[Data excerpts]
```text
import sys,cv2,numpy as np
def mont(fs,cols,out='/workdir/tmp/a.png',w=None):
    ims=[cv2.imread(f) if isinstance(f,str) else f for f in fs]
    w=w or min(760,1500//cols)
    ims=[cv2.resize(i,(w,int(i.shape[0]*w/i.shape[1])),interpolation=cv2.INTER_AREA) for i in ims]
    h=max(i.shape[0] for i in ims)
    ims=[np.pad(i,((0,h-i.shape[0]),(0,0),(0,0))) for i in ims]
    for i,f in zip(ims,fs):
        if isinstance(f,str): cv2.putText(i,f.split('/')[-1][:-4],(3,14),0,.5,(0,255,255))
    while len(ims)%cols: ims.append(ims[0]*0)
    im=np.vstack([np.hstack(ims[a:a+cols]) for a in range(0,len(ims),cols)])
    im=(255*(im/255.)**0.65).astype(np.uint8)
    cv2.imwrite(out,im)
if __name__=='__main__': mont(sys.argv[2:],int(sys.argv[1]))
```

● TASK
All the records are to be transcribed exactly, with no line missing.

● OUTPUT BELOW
```text
import sys,cv2,numpy as np
def mont(fs,cols,out='/workdir/tmp/a.png',w=None):
    ims=[cv2.imread(f) if isinstance(f,str) else f for f in fs]
    w=w or min(760,1500//cols)
    ims=[cv2.resize(i,(w,int(i.shape[0]*w/i.shape[1])),interpolation=cv2.INTER_AREA) for i in ims]
    h=max(i.shape[0] for i in ims)
    ims=[np.pad(i,((0,h-i.shape[0]),(0,0),(0,0))) for i in ims]
    for i,f in zip(ims,fs):
        if isinstance(f,str): cv2.putText(i,f.split('/')[-1][:-4],(3,14),0,.5,(0,255,255))
    while len(ims)%cols: ims.append(ims[0]*0)
    im=np.vstack([np.hstack(ims[a:a+cols]) for a in range(0,len(ims),cols)])
    im=(255*(im/255.)**0.65).astype(np.uint8)
    cv2.imwrite(out,im)
if __name__=='__main__': mont(sys.argv[2:],int(sys.argv[1]))
```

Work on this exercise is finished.